Monday, Sep. 28, 1931

Bridge Board

Spectators at a card game are usually obliged to lean over the contestants' shoulders, to snoop stupidly around the table. Because spectators are apt to make revealing exclamations, they are regarded as a nuisance and scornfully called kibitzers (Yiddish colloquial term). Not so were spectators at a game of contract bridge played last week in the ballroom of Manhattan's Hotel Roosevelt by four experts, under the auspices of the recently organized Bridge Headquarters, Inc. The experts--Willard Karn & fat Philip Hal Sims v. David Burnstine & Oswald Jacoby --played six prearranged hands and a five-game rubber. The 450 spectators, who had paid $1 each to be admitted, sat in comfortable chairs, watched the play on a Scoreboard erected near the bridge table.

On the Scoreboard, which resembled a baseball play-by-play tally, official scorers --U. S. Army officers--marked the hands dealt to each contestant, the number of tricks taken by each team. The scoreboard was out of the players' sight; but they did not need to see it.
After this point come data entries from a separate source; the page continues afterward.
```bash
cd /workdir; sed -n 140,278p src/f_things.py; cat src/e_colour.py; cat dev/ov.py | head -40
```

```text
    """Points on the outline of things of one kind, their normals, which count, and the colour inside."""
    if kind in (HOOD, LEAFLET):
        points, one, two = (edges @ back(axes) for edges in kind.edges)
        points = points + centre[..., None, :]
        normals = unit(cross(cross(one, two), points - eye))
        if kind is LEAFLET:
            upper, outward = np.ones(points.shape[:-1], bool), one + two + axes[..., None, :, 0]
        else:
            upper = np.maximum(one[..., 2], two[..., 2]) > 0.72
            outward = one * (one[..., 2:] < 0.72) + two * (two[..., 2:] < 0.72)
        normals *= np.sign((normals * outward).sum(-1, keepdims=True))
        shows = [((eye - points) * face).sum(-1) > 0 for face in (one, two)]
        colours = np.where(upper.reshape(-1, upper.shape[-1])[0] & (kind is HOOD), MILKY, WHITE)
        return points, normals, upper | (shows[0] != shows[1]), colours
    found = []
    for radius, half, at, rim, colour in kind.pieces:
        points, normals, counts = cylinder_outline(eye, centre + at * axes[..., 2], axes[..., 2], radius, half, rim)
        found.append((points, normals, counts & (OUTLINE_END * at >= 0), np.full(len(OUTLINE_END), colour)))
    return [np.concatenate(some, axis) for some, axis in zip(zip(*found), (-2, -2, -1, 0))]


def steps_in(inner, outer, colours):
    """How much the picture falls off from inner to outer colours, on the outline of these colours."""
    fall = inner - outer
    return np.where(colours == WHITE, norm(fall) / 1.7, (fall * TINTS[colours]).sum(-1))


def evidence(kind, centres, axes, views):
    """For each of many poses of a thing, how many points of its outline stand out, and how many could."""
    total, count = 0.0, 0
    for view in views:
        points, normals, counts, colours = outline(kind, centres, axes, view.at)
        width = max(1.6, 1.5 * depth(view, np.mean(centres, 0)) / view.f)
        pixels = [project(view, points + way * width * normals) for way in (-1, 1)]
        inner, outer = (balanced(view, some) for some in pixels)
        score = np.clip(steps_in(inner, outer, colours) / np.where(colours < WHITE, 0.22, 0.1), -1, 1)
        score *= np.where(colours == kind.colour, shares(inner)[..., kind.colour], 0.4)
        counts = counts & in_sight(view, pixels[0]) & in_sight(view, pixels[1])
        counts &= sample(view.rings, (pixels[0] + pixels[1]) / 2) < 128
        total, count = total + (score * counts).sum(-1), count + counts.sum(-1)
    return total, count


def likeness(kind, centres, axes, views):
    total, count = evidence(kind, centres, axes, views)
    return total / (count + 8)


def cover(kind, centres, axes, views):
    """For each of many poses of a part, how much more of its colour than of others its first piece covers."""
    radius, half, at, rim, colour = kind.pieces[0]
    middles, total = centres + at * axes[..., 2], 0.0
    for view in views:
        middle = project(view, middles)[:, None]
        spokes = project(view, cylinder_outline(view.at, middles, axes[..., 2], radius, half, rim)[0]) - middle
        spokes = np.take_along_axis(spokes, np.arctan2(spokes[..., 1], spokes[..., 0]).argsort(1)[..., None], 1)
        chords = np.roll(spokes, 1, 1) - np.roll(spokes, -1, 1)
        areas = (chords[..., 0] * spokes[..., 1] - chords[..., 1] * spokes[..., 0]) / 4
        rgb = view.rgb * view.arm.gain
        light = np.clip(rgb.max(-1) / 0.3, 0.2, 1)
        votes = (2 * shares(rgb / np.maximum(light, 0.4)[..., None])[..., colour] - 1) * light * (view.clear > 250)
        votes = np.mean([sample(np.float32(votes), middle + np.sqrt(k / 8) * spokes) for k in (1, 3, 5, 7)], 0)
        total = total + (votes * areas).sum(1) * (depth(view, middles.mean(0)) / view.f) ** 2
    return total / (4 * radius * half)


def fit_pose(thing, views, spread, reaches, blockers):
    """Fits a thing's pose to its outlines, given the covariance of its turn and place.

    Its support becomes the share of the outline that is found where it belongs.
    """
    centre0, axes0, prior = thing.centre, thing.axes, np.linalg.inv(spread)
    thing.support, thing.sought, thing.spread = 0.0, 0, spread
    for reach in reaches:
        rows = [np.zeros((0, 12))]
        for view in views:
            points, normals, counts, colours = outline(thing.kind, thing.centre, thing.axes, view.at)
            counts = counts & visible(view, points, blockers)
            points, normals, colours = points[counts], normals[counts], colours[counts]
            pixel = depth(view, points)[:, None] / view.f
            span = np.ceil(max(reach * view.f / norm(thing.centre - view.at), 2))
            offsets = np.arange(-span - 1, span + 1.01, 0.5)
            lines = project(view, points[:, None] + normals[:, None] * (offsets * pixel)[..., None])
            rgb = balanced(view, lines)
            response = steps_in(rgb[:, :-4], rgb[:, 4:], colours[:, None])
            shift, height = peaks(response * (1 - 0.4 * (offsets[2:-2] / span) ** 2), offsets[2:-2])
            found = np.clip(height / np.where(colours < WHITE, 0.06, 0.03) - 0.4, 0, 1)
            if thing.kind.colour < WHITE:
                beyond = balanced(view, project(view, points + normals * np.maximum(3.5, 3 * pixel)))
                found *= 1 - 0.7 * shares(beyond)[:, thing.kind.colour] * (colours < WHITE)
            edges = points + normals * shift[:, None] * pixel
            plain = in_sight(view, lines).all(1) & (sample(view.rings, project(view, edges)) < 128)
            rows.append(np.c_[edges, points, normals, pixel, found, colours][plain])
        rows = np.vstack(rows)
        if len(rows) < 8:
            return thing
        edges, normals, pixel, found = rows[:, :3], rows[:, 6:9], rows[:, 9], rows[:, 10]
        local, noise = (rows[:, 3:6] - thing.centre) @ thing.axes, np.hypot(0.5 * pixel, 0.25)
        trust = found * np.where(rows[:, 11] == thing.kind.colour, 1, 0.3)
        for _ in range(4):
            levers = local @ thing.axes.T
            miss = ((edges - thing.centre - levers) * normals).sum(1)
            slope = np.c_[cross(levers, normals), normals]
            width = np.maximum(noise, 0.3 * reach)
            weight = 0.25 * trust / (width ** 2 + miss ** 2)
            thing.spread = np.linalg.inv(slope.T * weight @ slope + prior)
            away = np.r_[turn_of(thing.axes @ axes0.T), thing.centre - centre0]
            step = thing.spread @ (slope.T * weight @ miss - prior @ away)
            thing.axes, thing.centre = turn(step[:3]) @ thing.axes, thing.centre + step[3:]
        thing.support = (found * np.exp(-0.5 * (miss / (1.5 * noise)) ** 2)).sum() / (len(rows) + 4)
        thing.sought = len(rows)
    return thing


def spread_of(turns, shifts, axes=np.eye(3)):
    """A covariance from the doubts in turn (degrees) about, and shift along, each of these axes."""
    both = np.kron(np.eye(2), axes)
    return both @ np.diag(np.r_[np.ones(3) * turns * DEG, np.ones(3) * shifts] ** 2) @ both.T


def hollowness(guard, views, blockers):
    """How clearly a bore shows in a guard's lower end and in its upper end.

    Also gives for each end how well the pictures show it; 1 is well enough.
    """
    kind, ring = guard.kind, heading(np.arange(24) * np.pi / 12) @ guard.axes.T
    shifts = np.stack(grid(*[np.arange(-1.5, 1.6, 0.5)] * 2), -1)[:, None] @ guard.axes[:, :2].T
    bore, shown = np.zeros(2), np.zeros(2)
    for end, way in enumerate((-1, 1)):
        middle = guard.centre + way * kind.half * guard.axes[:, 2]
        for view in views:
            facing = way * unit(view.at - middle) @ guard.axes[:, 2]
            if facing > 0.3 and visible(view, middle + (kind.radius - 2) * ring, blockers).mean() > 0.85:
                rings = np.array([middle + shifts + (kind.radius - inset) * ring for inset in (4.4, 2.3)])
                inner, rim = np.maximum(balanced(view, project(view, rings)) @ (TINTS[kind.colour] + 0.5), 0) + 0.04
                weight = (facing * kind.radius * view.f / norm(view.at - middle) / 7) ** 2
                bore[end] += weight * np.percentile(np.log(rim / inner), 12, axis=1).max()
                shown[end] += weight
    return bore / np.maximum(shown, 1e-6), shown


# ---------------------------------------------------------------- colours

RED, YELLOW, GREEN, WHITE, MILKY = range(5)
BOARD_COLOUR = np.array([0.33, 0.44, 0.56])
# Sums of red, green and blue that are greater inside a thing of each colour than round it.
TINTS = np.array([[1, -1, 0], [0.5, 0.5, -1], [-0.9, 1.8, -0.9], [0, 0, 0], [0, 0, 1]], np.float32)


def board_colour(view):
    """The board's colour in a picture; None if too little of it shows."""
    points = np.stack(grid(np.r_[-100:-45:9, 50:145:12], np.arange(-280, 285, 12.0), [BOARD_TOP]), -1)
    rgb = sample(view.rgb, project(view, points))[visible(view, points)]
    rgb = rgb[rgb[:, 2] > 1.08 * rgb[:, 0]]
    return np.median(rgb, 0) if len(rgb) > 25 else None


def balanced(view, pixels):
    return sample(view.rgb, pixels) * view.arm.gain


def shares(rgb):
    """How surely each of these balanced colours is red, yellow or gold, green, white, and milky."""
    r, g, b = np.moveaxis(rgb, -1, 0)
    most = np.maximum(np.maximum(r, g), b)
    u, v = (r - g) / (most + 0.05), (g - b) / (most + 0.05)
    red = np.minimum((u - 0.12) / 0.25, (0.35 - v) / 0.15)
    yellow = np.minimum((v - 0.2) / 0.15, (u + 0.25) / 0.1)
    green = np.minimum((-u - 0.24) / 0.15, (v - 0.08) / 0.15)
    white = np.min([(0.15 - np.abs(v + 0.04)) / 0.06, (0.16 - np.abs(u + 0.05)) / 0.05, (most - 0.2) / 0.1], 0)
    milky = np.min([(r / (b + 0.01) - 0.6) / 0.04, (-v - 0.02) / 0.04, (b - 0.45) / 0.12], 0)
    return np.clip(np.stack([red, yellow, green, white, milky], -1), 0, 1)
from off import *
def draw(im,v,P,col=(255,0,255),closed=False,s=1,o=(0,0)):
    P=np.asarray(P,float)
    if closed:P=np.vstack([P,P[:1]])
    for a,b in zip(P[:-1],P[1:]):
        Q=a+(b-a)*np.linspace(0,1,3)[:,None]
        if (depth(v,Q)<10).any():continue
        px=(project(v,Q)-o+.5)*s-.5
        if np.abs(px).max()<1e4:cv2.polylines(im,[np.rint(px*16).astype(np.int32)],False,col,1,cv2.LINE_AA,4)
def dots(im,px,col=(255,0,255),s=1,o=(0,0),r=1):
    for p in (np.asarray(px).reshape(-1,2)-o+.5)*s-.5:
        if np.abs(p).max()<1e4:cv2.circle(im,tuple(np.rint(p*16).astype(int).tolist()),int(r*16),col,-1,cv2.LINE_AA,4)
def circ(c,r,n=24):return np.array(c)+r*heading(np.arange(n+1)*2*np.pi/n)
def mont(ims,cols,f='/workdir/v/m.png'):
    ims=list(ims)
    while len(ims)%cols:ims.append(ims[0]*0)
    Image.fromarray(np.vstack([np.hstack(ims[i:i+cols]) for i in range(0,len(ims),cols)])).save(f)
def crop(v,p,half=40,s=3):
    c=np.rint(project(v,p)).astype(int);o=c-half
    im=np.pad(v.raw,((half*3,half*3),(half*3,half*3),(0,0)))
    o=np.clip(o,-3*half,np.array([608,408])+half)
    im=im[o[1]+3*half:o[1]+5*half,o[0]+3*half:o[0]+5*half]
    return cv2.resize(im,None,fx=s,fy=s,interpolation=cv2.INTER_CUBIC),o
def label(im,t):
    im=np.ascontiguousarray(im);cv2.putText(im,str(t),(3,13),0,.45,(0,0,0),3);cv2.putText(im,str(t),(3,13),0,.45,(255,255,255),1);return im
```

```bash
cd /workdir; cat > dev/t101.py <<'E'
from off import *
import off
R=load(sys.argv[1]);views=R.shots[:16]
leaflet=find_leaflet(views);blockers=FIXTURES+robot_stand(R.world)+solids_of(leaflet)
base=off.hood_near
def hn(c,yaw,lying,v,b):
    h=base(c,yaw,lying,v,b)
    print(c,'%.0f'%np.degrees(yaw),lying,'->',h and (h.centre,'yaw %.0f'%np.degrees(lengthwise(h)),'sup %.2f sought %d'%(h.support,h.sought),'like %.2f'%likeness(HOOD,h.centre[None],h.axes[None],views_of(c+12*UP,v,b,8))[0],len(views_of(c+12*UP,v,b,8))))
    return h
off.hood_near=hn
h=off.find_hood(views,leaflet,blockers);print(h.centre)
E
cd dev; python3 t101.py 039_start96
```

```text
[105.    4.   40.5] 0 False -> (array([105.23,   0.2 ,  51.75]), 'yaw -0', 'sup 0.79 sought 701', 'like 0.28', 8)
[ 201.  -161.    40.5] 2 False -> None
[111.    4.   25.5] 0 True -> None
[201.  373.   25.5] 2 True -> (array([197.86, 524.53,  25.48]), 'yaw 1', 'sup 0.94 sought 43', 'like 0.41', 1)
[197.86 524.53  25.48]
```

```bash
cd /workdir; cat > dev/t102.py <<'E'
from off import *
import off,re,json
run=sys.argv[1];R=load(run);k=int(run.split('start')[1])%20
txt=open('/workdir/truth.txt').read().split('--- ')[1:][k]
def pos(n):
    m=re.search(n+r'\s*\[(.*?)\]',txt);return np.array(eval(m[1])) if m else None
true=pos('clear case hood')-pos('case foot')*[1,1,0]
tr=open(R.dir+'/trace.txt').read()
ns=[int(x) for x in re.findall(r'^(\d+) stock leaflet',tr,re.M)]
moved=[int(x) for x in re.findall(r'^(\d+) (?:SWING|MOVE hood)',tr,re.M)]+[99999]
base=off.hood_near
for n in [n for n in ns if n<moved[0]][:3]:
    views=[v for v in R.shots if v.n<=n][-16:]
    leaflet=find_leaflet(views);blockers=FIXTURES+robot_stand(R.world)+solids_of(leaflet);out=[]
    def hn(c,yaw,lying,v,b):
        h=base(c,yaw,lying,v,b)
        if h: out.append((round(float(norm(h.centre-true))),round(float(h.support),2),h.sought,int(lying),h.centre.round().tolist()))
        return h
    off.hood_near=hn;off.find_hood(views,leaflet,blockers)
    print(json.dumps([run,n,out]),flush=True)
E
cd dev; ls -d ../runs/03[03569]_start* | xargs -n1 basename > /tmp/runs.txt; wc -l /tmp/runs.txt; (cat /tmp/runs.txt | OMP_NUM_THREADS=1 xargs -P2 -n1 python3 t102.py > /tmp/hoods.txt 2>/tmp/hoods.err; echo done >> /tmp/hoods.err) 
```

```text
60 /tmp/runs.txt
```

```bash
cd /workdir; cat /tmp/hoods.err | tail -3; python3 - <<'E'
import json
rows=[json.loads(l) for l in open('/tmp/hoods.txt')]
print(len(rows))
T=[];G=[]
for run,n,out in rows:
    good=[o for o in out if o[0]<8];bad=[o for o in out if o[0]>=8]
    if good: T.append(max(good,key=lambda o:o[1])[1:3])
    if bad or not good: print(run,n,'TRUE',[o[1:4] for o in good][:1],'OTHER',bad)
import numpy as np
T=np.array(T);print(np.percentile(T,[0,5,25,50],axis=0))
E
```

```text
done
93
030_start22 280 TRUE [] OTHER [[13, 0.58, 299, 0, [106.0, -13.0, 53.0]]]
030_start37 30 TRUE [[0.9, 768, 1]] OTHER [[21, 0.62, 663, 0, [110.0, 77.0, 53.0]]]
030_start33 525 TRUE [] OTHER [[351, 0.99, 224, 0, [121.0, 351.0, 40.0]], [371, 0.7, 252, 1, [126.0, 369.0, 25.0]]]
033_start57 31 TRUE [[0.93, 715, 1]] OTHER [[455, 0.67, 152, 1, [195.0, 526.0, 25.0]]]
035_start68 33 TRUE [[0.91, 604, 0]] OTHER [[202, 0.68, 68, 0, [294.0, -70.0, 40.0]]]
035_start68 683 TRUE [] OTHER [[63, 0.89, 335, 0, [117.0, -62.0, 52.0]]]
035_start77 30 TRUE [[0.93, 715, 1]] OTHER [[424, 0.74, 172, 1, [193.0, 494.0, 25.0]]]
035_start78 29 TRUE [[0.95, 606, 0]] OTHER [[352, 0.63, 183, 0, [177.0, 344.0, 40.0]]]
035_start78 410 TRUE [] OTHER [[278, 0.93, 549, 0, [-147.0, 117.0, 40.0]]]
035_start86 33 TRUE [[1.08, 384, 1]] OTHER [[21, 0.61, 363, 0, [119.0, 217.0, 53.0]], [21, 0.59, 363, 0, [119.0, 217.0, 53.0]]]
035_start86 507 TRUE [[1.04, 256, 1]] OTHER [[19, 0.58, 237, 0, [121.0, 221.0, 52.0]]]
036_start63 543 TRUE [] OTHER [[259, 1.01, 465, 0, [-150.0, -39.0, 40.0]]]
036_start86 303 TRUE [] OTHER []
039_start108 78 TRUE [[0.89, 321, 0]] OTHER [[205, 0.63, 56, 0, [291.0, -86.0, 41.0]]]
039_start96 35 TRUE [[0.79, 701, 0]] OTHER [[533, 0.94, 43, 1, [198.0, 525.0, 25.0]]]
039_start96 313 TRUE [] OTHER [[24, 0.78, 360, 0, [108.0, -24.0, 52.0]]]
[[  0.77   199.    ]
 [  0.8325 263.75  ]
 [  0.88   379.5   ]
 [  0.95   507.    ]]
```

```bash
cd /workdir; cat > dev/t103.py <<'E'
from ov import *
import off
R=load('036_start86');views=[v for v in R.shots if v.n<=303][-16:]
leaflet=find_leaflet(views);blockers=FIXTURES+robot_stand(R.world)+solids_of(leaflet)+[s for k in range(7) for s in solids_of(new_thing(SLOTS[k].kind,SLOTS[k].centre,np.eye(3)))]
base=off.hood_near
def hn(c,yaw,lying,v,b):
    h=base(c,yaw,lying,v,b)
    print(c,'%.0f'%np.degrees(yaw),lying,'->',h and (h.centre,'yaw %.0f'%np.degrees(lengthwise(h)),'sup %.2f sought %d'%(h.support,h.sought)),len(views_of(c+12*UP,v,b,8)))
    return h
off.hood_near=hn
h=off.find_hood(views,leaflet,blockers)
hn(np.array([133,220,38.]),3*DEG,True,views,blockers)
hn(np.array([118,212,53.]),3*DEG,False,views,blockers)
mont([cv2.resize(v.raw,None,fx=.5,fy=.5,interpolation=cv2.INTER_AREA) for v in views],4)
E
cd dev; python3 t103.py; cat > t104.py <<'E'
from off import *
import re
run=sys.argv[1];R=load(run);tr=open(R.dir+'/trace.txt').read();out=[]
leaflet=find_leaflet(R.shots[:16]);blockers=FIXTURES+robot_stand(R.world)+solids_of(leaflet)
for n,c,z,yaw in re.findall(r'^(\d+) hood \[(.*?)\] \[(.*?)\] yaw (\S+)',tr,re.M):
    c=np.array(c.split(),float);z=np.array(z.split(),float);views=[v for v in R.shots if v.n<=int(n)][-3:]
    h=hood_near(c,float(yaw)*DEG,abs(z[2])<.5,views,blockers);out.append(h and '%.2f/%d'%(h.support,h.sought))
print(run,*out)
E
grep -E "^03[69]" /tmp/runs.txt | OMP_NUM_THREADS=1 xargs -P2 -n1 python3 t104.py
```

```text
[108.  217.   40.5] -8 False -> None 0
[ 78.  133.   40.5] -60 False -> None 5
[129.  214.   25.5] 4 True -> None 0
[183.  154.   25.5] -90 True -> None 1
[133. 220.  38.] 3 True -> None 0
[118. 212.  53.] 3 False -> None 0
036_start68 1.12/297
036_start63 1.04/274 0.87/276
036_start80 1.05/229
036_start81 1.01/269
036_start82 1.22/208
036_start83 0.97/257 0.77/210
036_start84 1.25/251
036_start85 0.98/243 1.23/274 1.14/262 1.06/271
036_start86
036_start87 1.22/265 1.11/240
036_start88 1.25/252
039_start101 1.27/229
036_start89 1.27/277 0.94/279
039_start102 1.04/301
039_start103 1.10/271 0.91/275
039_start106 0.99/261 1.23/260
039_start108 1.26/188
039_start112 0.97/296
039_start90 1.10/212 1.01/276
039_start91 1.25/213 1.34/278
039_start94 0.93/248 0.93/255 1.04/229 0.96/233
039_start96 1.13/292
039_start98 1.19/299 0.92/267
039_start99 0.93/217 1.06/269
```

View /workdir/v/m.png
Sniggers and snorts from the audience, when someone played the wrong card or tried to finesse, were as explanatory as a peek at an opponent's hand. Observers wondered whether, by imposing strict rules of silence on spectators, or by enclosing the players in soundproof booths, bridge could be made into an indoor spectacle, like prize fighting, wrestling, billiards.
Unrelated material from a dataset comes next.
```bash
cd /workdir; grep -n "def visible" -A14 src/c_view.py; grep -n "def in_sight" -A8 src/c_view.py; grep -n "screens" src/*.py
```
Home last week from Russia, Mr. & Mrs. Ely Culbertson, handsome young exponents of a bidding system of their own,* reiterated their disdain for Bridge Headquarters, Inc., called it a "merger of has-beens and never-wases." Said facetious Expert Culbertson: "When I was arrested for speaking Russian with suspicious fluency, I offered to play the head of the secret service a [Sidney] Lenz problem in order to prove that I was merely . . . Culbertson. . . . But the chief could not find a deck of cards with kings or queens in the pack. . . . Even with the provisional deck he agreed . . . that I was neither [Milton] Work nor Lenz. . . ."

No date has been set for Ely Culbertson & wife's grudge-game against any two experts selected by Bridge Headquarters, Inc. for $1,000 a side.

*In the Official System, a one-trick bid signifies an ordinary hand; a two bid signifies a medium strong hand, a game invitation bid; a bid of three, or a two-club bid signifies an extraordinarily strong hand. In the Culbertson System bids of one have the same significance; a two bid signifies an extraordinarily good hand.